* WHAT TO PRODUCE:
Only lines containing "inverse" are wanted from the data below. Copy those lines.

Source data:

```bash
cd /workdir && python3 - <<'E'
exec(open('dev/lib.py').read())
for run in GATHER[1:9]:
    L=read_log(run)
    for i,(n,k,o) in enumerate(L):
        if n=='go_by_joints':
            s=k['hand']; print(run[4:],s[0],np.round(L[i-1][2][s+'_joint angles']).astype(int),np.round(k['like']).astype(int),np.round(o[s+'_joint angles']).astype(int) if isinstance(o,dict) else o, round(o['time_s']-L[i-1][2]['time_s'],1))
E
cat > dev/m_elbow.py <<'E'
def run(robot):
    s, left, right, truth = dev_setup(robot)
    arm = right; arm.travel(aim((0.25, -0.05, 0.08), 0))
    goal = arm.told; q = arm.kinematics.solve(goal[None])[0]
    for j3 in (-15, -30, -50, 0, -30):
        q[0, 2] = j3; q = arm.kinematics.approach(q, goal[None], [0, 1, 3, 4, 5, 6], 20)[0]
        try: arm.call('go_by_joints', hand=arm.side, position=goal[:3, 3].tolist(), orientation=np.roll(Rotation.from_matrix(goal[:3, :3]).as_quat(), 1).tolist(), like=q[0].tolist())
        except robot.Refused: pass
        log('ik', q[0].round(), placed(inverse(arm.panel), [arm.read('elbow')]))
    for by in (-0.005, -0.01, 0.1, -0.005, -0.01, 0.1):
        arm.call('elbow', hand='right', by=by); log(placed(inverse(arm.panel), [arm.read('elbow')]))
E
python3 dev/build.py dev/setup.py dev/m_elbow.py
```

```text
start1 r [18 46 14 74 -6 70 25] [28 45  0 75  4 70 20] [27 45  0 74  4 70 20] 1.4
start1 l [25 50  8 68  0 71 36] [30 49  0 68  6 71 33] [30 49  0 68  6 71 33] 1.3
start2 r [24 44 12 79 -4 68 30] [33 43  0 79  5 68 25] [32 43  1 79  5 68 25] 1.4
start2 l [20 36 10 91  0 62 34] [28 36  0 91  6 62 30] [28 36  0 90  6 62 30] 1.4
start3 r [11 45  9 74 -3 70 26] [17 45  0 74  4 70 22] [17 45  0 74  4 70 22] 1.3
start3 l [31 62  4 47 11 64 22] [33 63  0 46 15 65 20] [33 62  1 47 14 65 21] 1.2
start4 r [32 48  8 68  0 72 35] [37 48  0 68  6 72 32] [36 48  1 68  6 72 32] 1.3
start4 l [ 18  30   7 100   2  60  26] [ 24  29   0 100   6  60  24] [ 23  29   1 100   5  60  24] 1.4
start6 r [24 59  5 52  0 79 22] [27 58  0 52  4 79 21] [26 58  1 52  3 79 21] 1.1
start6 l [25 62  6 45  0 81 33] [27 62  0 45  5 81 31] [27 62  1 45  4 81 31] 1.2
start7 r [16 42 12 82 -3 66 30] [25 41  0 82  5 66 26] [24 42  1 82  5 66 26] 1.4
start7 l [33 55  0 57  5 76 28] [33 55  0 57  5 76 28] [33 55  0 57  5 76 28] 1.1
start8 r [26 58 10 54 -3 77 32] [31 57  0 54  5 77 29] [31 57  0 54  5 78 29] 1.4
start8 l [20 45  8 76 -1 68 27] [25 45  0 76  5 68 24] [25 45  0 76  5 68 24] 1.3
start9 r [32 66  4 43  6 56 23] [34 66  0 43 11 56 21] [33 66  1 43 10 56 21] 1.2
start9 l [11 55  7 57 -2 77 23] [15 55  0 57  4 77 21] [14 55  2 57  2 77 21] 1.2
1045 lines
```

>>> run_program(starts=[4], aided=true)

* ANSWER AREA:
        log('ik', q[0].round(), placed(inverse(arm.panel), [arm.read('elbow')]))
        arm.call('elbow', hand='right', by=by); log(placed(inverse(arm.panel), [arm.read('elbow')]))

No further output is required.